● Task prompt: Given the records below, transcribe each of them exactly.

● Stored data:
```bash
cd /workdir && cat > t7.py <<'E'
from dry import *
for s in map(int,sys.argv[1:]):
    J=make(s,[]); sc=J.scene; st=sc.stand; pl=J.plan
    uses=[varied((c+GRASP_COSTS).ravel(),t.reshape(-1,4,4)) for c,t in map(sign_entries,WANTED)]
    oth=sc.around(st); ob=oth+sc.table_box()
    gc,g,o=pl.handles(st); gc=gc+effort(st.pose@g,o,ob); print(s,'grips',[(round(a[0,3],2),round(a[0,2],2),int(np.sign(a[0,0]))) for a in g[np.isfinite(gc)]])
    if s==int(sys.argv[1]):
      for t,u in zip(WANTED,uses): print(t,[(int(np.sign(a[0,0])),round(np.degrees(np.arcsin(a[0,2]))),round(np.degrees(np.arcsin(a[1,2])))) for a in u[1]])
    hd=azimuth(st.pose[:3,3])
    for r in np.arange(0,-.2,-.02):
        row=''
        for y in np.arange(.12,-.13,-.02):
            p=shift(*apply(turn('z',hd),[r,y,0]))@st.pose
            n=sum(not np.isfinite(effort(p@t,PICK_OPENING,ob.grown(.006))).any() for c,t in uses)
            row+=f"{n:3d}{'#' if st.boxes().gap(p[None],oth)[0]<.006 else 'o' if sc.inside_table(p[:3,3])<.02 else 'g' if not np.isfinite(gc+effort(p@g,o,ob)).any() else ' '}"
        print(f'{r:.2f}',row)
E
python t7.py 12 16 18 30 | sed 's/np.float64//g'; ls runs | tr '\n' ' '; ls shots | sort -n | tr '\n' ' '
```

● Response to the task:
```bash
cd /workdir && cat > t7.py <<'E'
from dry import *
for s in map(int,sys.argv[1:]):
    J=make(s,[]); sc=J.scene; st=sc.stand; pl=J.plan
    uses=[varied((c+GRASP_COSTS).ravel(),t.reshape(-1,4,4)) for c,t in map(sign_entries,WANTED)]
    oth=sc.around(st); ob=oth+sc.table_box()
    gc,g,o=pl.handles(st); gc=gc+effort(st.pose@g,o,ob); print(s,'grips',[(round(a[0,3],2),round(a[0,2],2),int(np.sign(a[0,0]))) for a in g[np.isfinite(gc)]])
    if s==int(sys.argv[1]):
      for t,u in zip(WANTED,uses): print(t,[(int(np.sign(a[0,0])),round(np.degrees(np.arcsin(a[0,2]))),round(np.degrees(np.arcsin(a[1,2])))) for a in u[1]])
    hd=azimuth(st.pose[:3,3])
    for r in np.arange(0,-.2,-.02):
        row=''
        for y in np.arange(.12,-.13,-.02):
            p=shift(*apply(turn('z',hd),[r,y,0]))@st.pose
            n=sum(not np.isfinite(effort(p@t,PICK_OPENING,ob.grown(.006))).any() for c,t in uses)
            row+=f"{n:3d}{'#' if st.boxes().gap(p[None],oth)[0]<.006 else 'o' if sc.inside_table(p[:3,3])<.02 else 'g' if not np.isfinite(gc+effort(p@g,o,ob)).any() else ' '}"
        print(f'{r:.2f}',row)
E
python t7.py 12 16 18 30 | sed 's/np.float64//g'; ls runs | tr '\n' ' '; ls shots | sort -n | tr '\n' ' '
```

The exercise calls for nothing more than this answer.